Rapid comprehensive amino acid analysis by liquid chromatography/tandem mass spectrometry: comparison to cation exchange with post-column ninhydrin detection

Author(s)

Dietzen, DJ; Weindel, AL; Carayannopoulos, MO; Landt, M; Normansell, ET; Reimschisel, TE; Smith, CH

Year

2008

Is Peer Reviewed?

Journal

Rapid Communications in Mass Spectrometry
ISSN: 0951-4198
EISSN: 1097-0231

Volume

Issue

Page Numbers

3481-3488

Language

English

PMID

18853396

DOI

10.1002/rcm.3754

Web of Science Id

WOS:000261197600003

Abstract

Ion-exchange chromatography with ninhydrin detection remains the gold standard for detecting inborn errors of amino acid catabolism and transport. Disadvantages of such analysis include long chromatography times and interference from other ninhydrin-positive compounds.
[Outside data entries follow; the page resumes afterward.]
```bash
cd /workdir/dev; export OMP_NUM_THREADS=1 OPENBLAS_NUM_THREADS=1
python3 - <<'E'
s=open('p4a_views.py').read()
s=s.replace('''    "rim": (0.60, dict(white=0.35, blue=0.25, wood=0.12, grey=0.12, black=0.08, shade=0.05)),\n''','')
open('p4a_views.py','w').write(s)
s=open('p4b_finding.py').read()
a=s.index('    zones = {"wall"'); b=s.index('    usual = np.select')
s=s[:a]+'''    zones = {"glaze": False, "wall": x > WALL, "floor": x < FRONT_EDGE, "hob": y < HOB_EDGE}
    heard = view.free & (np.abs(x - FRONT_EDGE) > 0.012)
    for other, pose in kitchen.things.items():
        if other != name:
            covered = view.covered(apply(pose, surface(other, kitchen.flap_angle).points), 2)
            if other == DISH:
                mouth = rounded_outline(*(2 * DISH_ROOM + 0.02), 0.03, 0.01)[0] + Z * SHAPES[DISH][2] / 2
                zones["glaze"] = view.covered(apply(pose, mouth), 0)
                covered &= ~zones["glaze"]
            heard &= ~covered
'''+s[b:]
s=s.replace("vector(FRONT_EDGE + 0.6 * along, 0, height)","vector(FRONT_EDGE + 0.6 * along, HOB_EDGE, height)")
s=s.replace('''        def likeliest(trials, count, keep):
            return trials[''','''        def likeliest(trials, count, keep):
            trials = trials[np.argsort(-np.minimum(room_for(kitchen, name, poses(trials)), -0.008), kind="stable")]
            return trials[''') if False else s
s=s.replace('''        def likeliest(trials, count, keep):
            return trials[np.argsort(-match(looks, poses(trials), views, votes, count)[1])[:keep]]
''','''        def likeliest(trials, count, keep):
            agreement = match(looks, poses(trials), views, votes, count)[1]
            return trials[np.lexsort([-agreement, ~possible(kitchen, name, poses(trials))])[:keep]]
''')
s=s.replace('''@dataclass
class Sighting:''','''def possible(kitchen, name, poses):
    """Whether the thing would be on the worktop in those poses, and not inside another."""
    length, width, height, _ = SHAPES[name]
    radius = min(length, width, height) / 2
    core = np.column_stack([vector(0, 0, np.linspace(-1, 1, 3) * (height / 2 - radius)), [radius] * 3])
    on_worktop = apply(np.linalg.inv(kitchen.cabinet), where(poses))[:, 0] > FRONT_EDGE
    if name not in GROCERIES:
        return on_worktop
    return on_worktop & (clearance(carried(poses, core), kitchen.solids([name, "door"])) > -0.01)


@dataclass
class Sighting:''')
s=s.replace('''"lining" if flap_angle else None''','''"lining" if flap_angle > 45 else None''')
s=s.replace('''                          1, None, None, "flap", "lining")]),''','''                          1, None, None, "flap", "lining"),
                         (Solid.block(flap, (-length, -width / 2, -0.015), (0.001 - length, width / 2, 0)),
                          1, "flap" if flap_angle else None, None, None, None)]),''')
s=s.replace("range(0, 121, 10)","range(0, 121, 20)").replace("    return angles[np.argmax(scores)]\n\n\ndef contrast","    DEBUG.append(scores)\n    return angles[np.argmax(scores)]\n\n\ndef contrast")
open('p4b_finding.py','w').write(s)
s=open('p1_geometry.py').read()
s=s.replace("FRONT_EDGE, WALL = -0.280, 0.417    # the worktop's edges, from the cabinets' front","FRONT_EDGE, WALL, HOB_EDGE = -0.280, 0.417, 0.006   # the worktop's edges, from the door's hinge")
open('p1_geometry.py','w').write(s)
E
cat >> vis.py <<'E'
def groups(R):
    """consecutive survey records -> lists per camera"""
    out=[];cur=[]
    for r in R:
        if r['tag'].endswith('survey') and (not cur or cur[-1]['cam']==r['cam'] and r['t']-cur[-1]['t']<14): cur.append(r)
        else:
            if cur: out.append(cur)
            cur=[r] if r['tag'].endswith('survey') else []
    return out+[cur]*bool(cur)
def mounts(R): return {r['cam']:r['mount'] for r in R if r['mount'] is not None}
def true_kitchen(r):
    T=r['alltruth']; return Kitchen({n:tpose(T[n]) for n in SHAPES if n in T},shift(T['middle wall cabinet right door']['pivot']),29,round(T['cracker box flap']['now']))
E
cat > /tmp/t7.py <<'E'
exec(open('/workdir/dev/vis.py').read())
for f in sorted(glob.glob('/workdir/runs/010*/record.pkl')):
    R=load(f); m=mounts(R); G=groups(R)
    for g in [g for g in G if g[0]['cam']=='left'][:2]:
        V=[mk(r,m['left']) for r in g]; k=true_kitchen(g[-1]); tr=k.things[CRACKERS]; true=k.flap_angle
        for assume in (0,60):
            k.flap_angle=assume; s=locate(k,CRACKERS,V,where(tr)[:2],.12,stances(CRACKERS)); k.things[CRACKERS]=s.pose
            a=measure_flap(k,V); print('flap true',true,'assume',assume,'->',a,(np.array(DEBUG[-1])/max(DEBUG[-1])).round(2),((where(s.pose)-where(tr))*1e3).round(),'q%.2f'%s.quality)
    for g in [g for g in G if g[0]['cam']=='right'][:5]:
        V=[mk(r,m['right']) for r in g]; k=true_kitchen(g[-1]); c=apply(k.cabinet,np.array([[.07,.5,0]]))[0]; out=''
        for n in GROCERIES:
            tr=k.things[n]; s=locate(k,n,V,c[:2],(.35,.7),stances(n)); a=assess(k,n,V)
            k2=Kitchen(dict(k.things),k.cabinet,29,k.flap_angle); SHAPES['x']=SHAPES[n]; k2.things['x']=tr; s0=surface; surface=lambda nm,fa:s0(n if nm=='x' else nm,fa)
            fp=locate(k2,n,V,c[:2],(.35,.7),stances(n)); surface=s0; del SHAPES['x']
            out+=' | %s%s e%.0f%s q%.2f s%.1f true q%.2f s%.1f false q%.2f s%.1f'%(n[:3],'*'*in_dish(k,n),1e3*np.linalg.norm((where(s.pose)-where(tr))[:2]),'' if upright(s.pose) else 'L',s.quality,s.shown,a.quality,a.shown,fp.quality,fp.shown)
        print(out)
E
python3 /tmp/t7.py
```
The aim of this project was to develop a more rapid and specific technique using liquid chromatography/tandem mass spectrometry (LC/MS/MS). Optimal fragmentation patterns for 32 amino acids were determined on a triple quadrupole mass spectrometer following butylation. Chromatographic characteristics of each of the amino acids were determined using C8 reversed-phase chromatography with 20% acetonitrile/0.1% formic acid as isocratic mobile phase. Quantitation using eleven deuterated internal standards was compared to cation exchange and ninhydrin detection on a Beckman 7300 system. Following methanol extraction and butylation, determination of 32 amino acids required 20 min. The dynamic range of each amino acid was generally 1-1000 micromol/L. Imprecision ranged from 7 to 23% (CV) over 6 months and recovery ranged from 88-125%. Deming regression with the Beckman 7300 yielded slopes from 0.4-1.2, intercepts from -21 to 65 micromol/L, correlation coefficients from 0.84-0.99 and Syx from 2-125 micromol/L. Isobaric amino acids were separated by chromatography (e.g. leucine, isoleucine) or by unique fragmentation (e.g., alanine, beta-alanine). LC/MS/MS is comparable to traditional LC-ninhydrin detection. Mass spectral detection shortens analysis times and reduces potential for interference in detecting inborn metabolic errors.